Life Insurance Quotes Are Only as Good as Your Medical Records

Your medical records keep track of every illness and doctor visit you’ve ever had in your life. That information can be very interesting to any company that wants to know how healthy you are and whether you might experience health problems in the near future. Although there are some federal and state protections in place to keep your medical records from being shared publicly, many companies have found a way around the regulations and are sharing your information without your knowledge.

Not all of the information sharing is done intentionally, however. Computer record keeping has made it easier than ever to have your records accidentally posted by an incompetent employee. Digital records are also easier to track down through computer networks that do not have the appropriate protections. The value of medical records to some companies can make it profitable to sell that information, as well. You might be surprised at how easy it is for your employer or insurance company to review your entire medical history without gaining your permission.

How Your Medical History Impacts Life Insurance Quotes

Life insurance prices are determined based on several factors, including your age, your health, and your lifestyle. People who are younger and healthier will pay less for their life insurance because they have a better chance of outliving the insurance policy. People who have suffered from a chronic illness or injury could pay more for life insurance because they have a higher risk of dying while they are covered by the policy. Your life expectancy is determined in large part based on your overall health.

Even if you are healthy today, your medical records could contain information that would be seen as a red flag to a life insurance company. They will look for indications that you have had a severe illness in the past because that would make you more likely to have a severe illness in the future. Your medical record will list the types of medications you’ve been prescribed, which can indicate the types of health problems you’ve recovered from and potential weaknesses you could have trouble with again. Your medical records will also show if you’ve ever been a smoker or had problems with addictive drugs. Anything that might make you a higher risk for a future illness will have a negative impact on your life insurance quotes.

Digital Record-Keeping Makes Medical History Easier to Access

During the days when most people visited the same family doctor, all of their lives and their medical records were kept in paper files. A company would have to visit the doctor’s office to access the information kept in the medical record files. Today, most files are kept digitally. Many people tend to visit more than one doctor throughout their lives, as well. This combination of visiting several different doctors and keeping medical records stored on computer files makes it easy for companies to transfer the information back and forth through computer connections.

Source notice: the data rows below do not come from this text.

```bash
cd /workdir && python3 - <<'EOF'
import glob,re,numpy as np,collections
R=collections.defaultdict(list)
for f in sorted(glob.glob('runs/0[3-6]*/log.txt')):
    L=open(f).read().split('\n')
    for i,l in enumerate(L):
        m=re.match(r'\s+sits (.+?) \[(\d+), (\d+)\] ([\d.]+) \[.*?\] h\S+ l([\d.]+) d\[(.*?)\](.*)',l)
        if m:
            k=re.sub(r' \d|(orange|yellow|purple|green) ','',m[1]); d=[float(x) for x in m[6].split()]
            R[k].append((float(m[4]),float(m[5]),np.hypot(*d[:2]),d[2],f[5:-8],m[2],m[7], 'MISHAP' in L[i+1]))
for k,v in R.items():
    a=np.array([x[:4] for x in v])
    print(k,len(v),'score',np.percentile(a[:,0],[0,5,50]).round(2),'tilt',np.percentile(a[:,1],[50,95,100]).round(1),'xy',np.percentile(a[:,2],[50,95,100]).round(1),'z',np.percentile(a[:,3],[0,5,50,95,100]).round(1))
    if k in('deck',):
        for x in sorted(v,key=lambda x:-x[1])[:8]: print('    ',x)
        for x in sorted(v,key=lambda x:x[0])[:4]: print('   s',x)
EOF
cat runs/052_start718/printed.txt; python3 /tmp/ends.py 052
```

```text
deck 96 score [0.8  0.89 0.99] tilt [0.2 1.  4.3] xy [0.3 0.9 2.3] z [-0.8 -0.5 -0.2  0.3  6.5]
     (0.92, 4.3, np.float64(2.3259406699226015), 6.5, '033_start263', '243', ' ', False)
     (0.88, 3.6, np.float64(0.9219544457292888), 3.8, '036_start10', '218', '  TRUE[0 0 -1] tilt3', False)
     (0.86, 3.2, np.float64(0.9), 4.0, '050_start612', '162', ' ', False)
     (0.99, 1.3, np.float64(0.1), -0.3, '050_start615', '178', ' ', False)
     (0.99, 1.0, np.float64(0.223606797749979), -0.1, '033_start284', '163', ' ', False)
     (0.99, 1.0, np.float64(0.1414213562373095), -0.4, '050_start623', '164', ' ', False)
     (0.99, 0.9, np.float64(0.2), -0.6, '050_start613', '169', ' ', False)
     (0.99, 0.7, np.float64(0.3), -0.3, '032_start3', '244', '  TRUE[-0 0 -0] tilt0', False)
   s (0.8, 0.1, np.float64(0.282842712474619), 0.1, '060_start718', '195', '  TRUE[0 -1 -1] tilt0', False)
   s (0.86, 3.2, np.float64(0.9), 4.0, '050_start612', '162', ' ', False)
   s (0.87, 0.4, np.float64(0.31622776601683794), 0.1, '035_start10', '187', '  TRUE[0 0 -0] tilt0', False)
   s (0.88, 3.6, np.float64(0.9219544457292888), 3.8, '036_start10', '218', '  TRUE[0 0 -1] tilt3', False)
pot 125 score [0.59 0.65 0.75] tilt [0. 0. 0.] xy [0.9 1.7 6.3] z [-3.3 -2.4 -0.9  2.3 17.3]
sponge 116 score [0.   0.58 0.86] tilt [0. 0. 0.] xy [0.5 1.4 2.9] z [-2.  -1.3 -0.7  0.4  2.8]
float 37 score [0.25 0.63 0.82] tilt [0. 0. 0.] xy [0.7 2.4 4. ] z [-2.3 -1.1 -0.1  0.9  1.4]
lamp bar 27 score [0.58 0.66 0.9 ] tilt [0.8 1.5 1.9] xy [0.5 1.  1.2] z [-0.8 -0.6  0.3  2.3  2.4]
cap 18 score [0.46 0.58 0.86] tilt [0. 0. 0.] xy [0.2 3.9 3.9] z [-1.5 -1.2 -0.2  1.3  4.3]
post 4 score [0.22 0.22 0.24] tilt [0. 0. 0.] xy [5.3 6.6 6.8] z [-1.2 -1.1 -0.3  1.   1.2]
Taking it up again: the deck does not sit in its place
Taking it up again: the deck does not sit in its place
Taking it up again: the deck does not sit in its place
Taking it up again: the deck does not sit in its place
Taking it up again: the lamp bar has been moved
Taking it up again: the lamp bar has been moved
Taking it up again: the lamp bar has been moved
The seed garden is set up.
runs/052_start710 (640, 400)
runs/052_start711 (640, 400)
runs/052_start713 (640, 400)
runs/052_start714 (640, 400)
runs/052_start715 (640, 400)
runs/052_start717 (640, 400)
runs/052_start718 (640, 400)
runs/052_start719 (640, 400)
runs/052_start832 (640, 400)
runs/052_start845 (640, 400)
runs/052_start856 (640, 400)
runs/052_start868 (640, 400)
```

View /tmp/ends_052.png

The ease of sharing medical records has made selling medical records big business. Marketing companies carefully walk the line so that they don’t break any laws while they sell medical information to any company willing to pay for the records. Since the files are all digital, they can be copied and sold many times. Loopholes in state and federal privacy laws make it possible for employers, banks, and insurance companies to access these digital files so that they can use them to make decisions about your various applications based on your medical history.

Not all Information in the Records is Accurate

One of the biggest problems with outside companies accessing your medical records is that it is entirely possible that your records do not accurately reflect your health situation. Digital medical record files are created by humans who spend their days typing in medical codes and notes for thousands of patients. Coding mistakes can happen, which would mean that your record could show that you underwent a treatment for an illness that you never really suffered from. Incorrect information that is accidentally entered into your medical records could prevent you from finding affordable life insurance.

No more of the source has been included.